# An optimal strategy to blend two probability estimates

• broccoli7
In summary, the skipper must first define what he means by "best" and then take into account the historical data and the reports from the two mariners to arrive at a better estimate of the ship's distance from the shore. This will depend on the skipper's initial estimate and the criteria for optimality that he chooses.
broccoli7
Two mariners report to the skipper of a ship that they are distances d1 and d2 from the shore. The skipper knows from historical data that the mariners A & B make errors that are normally distributed and have a standard deviation of s1 and s2. What should the skipper do to arrive at the best estimate of how far the ship is from the shore?

Spoiler http://bayesianthink.blogspot.com/2013/02/the-case-of-two-mariners.html

broccoli7 said:
What should the skipper do to arrive at the best estimate of how far the ship is from the shore?

He should first define what he means by "best".

broccoli7 said:
Two mariners report to the skipper of a ship that they are distances d1 and d2 from the shore. The skipper knows from historical data that the mariners A & B make errors that are normally distributed and have a standard deviation of s1 and s2. What should the skipper do to arrive at the best estimate of how far the ship is from the shore?

Spoiler http://bayesianthink.blogspot.com/2013/02/the-case-of-two-mariners.html

The answer given in the spoiler is sub-optimal.

The skipper can arrive at a [STRIKE]better[/STRIKE] closer estimate by ignoring both mariners whenever both estimates are negative.

jbriggs444 said:
The answer given in the spoiler is sub-optimal.

The skipper can arrive at a [STRIKE]better[/STRIKE] closer estimate by ignoring both mariners whenever both estimates are negative.

If making a negative error implies causing a collision that is certainly the case. But it's not possible to say what is optimal until the captain defines what quantity he is trying to optimize. For example, does he want an estimator with the minimum expected square error or minimum expected absolute error? Or does he want a maximum liklihood estimator etc.

An error of -0.3 is a smaller when squared than an error of +0.5.

I may be babbling a bit here, but...

From a Bayesian perspective the skipper has some unspecified distribution in mind for the ship's possible distance from shore. The figures reported by the two mariners are (hopefully independent!) pieces of evidence that may lead him to revise that initial estimate. If the skipper's initial estimate has zero probability for being anywhere on the landward side of the shore line then no evidence will change that estimation.

The problem appears to ask for a single parameter that is related to this distribution and is optimal without having specified the Bayesian prior and without, as you have pointed out, having specified the criteria for optimality.

## 1. What is an optimal strategy for blending two probability estimates?

An optimal strategy for blending two probability estimates involves combining two or more independent estimates of the same probability into a single, more accurate estimate. This is typically done by taking a weighted average of the estimates, where the weights reflect the relative trustworthiness or accuracy of each estimate.
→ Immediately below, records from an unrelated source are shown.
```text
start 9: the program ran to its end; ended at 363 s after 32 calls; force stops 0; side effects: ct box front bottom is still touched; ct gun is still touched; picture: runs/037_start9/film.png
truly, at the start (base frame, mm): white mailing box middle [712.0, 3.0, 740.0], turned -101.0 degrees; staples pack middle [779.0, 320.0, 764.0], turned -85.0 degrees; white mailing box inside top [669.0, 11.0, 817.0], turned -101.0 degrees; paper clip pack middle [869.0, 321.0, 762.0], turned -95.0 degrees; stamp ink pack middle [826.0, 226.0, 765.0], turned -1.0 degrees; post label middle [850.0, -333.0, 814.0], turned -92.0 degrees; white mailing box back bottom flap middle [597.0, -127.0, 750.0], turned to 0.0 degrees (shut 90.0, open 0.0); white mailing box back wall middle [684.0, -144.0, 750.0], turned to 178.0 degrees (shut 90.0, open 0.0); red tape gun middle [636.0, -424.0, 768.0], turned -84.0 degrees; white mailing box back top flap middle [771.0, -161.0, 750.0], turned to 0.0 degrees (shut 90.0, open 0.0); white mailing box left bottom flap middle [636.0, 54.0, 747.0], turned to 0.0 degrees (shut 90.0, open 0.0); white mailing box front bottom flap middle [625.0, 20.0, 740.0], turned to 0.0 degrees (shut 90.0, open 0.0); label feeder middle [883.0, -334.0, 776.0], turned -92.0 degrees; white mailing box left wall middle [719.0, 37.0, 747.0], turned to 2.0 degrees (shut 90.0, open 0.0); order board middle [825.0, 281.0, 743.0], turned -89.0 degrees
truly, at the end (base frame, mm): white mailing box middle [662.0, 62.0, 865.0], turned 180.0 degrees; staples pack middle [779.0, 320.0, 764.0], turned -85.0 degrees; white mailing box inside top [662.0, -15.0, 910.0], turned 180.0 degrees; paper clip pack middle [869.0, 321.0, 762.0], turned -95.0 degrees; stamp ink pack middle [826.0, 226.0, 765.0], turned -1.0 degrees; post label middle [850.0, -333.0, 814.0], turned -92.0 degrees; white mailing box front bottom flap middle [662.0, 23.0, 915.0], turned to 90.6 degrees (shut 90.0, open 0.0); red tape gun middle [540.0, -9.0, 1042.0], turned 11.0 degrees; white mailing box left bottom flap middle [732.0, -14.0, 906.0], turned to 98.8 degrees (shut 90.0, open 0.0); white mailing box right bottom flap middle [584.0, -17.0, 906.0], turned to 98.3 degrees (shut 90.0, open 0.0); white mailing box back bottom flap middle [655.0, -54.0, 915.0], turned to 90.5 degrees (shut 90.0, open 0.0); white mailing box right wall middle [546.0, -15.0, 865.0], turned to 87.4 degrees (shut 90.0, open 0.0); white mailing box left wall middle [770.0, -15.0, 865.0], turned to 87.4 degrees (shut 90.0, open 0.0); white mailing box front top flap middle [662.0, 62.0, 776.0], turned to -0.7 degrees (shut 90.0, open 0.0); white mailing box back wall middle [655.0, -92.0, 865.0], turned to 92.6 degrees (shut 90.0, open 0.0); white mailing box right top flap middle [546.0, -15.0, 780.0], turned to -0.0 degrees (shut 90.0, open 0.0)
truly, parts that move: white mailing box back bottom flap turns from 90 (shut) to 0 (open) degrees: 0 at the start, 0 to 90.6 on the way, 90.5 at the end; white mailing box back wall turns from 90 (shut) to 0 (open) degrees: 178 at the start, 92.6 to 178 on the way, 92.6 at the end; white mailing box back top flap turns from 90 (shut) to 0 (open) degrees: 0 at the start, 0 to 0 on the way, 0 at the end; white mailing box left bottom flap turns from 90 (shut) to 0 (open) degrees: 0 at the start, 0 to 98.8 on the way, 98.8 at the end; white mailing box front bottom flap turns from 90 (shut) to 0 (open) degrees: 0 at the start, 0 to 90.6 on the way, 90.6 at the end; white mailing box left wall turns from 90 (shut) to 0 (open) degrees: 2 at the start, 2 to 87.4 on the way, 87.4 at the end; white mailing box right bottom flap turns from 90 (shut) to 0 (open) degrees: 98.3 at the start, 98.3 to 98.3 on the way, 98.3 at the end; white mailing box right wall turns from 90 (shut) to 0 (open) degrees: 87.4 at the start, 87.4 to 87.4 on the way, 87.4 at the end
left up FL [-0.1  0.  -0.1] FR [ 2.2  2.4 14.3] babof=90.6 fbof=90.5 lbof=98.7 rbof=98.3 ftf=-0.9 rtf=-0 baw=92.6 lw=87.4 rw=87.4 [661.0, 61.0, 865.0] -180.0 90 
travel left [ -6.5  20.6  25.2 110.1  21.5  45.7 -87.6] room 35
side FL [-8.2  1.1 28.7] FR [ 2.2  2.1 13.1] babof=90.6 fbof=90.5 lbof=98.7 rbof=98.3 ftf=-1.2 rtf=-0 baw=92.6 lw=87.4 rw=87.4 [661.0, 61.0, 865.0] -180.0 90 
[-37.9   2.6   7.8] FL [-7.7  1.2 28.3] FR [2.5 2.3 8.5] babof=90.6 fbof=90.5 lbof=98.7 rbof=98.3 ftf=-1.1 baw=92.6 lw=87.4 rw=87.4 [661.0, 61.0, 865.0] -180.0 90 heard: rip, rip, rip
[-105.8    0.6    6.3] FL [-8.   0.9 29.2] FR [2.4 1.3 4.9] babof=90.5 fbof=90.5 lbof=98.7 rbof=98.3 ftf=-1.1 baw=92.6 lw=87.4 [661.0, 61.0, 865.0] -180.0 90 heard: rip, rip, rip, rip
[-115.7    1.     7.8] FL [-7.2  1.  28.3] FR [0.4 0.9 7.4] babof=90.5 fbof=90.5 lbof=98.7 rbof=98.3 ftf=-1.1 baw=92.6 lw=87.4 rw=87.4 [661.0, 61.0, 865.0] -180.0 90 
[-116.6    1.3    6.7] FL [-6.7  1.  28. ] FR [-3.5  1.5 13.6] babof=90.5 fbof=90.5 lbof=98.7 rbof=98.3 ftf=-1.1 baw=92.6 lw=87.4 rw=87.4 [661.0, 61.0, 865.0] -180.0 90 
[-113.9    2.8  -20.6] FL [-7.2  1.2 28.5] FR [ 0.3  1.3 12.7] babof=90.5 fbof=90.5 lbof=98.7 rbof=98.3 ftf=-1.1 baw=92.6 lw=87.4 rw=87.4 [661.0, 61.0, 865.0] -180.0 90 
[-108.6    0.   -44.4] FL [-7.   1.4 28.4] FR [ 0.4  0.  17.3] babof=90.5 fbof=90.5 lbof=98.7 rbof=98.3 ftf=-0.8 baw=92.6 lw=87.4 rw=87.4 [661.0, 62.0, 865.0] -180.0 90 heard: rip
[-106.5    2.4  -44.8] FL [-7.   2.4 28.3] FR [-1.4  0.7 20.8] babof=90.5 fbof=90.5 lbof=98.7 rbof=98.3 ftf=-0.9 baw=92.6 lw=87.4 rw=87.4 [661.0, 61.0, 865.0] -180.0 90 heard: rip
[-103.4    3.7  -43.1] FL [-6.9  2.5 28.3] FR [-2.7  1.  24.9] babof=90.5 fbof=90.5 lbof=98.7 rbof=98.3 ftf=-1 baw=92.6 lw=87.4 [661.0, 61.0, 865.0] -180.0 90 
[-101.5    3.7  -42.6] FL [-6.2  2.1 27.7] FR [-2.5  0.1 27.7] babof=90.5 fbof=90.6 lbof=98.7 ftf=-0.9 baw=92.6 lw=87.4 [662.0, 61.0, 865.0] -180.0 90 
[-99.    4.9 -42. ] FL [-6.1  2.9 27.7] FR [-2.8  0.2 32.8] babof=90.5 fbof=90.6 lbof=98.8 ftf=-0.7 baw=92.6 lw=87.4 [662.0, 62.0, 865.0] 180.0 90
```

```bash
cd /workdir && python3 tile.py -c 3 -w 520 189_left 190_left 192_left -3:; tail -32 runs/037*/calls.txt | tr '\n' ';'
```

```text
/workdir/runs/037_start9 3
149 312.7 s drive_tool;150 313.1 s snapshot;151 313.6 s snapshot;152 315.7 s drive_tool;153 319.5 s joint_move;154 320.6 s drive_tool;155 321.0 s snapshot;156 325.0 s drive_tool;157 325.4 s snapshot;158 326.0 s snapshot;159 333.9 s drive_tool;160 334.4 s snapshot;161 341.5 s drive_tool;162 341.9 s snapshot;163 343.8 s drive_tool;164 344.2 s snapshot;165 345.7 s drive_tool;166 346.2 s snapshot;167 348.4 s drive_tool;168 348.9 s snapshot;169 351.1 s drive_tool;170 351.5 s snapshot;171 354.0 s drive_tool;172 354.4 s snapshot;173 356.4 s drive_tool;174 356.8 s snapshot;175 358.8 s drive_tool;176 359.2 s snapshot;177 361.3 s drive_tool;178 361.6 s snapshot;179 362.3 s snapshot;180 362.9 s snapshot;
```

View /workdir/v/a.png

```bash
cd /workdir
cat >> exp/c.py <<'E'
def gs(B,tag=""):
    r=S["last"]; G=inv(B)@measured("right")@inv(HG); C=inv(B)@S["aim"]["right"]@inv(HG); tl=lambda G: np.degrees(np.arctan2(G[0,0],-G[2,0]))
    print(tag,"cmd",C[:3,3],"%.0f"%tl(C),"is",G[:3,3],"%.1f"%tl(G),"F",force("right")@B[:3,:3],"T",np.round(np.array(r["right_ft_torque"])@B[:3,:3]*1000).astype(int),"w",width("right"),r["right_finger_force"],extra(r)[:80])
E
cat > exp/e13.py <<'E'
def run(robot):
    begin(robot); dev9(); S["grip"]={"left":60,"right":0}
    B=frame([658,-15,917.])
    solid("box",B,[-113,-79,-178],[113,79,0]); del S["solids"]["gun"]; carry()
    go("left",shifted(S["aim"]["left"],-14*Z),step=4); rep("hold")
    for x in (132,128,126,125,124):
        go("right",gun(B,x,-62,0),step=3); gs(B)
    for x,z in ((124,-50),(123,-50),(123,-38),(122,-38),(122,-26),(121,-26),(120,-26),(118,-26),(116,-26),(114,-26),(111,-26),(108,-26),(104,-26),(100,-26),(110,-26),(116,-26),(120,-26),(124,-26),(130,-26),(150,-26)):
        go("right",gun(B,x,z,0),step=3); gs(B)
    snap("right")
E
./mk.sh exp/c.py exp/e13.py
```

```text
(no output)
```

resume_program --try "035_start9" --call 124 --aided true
## 2. Why is blending probability estimates important?

Blending probability estimates is important because it can help improve the accuracy and reliability of predictions and decision-making. By combining multiple estimates, we can reduce the impact of individual errors or biases and arrive at a more robust and accurate estimate.

## 3. How do you determine the weights for blending probability estimates?

The weights for blending probability estimates can be determined in various ways, depending on the specific context and data available. In some cases, the weights may be based on the reliability or accuracy of each estimate, or they may be assigned based on the expertise or track record of the sources providing the estimates. Machine learning techniques can also be used to automatically determine the optimal weights.

## 4. Can blending probability estimates be used for all types of data?

Blending probability estimates can be used for any type of data where multiple independent estimates of the same probability are available. This can include numerical data such as stock prices or weather forecasts, as well as qualitative data such as expert opinions or survey responses.

## 5. Are there any limitations to blending probability estimates?

While blending probability estimates can be a powerful tool for improving accuracy, it is not a perfect solution and may not always be appropriate. It requires a certain level of data and expertise to determine accurate weights, and the quality of the resulting blended estimate is highly dependent on the quality of the individual estimates being combined. Additionally, blending probability estimates may not be suitable for critical or high-stakes decisions where a single, precise estimate is needed.